Это гигантское старообрядческое движение, по сути дела, стало религией основной народной массы, тогда как религией власти было официальное православие, толерантно относящееся к католичеству и протестантизму, которое не поддерживалось основной массой народа. Таким образом, по сути дела Пыжиков говорит о двух Россиях или одной России, в которой на самом деле находилось две страны. Одна это Россия старообрядческая, народная, многонациональная и бедная, скажем так, угнетенная. Другая Россия это литовско-польско-немецкое иго над Россией, Россия православная, провластная, дворянская, проевропейская, которая никакого отношения к евразийской России не имела, а точнее, находилась в отношении эксплуатации, то есть она просто оккупировала Россию. И если монгольское иго Пыжиков отрицает, то о литовско-польском иге над Россией он открыто заявляет и сравнивает это литовско-польское иго даже с правлением Маньчжурской династии в Китае.

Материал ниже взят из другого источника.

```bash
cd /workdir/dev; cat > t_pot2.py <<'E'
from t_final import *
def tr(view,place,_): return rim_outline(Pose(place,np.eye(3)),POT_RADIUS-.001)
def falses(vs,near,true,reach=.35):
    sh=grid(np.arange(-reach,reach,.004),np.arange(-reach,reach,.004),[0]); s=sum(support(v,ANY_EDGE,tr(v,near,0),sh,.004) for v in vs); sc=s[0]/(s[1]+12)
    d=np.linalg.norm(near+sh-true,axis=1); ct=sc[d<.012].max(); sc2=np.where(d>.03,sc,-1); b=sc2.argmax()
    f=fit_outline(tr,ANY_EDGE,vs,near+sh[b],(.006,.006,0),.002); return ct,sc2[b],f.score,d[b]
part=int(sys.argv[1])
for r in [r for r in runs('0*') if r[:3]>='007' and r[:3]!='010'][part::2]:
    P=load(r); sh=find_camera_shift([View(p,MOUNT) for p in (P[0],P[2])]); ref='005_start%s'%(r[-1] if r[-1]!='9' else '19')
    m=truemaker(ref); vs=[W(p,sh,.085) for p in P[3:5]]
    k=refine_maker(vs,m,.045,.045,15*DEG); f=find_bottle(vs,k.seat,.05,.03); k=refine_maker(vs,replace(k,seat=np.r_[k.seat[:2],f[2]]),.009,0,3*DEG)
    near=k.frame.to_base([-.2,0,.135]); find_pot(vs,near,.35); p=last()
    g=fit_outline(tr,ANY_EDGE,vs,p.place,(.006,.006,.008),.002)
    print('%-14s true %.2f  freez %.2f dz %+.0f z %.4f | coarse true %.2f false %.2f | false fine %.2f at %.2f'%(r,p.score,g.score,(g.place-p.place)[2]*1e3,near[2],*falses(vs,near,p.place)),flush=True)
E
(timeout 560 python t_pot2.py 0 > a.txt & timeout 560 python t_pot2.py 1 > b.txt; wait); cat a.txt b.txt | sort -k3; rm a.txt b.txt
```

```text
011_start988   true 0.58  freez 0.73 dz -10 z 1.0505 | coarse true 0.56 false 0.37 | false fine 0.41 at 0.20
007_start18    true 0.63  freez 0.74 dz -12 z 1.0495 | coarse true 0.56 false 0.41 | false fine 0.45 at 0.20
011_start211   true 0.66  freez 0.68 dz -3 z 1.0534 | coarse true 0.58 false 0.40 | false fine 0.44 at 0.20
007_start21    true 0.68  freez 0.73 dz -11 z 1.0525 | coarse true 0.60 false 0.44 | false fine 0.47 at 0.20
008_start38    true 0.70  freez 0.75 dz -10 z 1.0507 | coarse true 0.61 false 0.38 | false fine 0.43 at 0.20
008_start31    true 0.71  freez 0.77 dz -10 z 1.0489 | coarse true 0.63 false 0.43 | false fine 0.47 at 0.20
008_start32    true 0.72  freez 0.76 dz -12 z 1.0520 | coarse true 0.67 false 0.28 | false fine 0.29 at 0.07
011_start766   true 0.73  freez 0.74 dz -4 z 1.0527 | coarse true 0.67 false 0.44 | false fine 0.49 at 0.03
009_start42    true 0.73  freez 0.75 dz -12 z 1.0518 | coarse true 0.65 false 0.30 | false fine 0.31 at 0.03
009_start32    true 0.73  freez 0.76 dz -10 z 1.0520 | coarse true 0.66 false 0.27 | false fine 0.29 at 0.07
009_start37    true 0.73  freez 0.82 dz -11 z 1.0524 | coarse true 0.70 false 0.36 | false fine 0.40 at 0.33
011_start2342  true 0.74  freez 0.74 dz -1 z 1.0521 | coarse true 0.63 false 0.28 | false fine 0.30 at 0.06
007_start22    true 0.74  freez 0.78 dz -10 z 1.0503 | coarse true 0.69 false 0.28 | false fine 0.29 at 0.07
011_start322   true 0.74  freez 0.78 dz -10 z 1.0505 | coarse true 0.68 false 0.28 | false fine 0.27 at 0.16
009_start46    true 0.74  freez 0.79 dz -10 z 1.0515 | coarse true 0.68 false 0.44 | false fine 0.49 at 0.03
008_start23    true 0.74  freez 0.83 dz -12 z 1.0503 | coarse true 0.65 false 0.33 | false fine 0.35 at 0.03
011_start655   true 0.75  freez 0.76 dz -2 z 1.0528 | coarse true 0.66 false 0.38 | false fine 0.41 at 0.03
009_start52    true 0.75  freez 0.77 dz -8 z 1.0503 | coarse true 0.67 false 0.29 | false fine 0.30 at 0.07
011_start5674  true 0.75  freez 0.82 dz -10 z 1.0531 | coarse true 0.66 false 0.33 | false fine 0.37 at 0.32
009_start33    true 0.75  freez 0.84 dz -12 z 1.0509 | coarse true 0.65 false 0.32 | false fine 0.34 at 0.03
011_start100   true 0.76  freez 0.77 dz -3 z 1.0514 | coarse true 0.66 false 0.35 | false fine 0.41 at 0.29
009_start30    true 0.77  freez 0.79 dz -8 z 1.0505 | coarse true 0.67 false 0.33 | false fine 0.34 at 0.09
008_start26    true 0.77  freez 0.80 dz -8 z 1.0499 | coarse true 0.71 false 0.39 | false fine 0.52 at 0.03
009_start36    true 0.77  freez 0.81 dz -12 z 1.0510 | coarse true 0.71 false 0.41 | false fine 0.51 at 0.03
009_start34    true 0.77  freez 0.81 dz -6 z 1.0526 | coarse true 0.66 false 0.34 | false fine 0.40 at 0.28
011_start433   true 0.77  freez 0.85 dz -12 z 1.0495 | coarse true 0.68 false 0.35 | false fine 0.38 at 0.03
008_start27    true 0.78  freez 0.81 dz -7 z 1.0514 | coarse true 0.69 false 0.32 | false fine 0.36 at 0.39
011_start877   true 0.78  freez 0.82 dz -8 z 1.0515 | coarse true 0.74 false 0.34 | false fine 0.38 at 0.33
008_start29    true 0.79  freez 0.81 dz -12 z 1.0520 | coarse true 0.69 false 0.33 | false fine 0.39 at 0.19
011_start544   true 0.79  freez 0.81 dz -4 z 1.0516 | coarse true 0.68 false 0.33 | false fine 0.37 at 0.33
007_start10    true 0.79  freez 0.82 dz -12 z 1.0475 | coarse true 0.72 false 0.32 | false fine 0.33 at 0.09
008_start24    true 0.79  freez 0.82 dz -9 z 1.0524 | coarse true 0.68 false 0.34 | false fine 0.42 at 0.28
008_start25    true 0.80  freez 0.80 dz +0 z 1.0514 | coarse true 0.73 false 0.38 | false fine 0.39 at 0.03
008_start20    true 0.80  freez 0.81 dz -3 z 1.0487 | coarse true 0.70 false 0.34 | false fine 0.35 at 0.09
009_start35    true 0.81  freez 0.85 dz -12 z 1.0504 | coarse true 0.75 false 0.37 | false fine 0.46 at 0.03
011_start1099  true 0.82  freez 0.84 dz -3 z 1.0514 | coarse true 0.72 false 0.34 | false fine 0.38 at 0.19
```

Прозападническое романовское литовско-польское иго над Россией пало, согласно Пыжикову, в 1917 году в результате двух русских революций, архитекторами и исполнителями которых были, прежде всего, старообрядцы. Пыжиков выявляет огромную роль московского купечества в подготовке и финансировании Февральской революции и заговора против Николая II,который был осуществлен при финансовой и организационной поддержке этого самого купечества. Это же купечество поддерживало и различные революционные движения. Это же старообрядческое купечество поддерживало и контакты с заграницей, прежде всего с Англией.

А простые старообрядцы, уже не купечество, а низы старообрядческие, бедные и угнетенные, составляли основную массу так называемых «рабочих и крестьян», которые делали уже Октябрьскую революцию и потом строили новое советское государство. Именно эти люди были самыми активными борцами с официальной православной религией. Они же на этой почве были самыми благодатными слушателями для коммунистической и социалистической агитации. То есть пока московское старообрядческое купечество финансировало эсеров, которые терроризировали государство Романовых, в это время коммунистические, социалистические агитаторы обрабатывали рабочих и крестьян старообрядческого толка в коммунистическо-общинном духе. Кстати, этот общинный дух был основой старообрядческой религии.

Таким образом, Советский Союз рассматривается Пыжиковым в значительной степени как порождение этого глубинного евразийского народного старообрядческого самосознания, как общество, возникшее в результате победы в национально-освободительной борьбе огромного народа России, состоящего из русских и других, против прозападной романовской, польско-католической, немецкой, православной клики, которая его угнетала и была трехсотлетним игом для русского народа.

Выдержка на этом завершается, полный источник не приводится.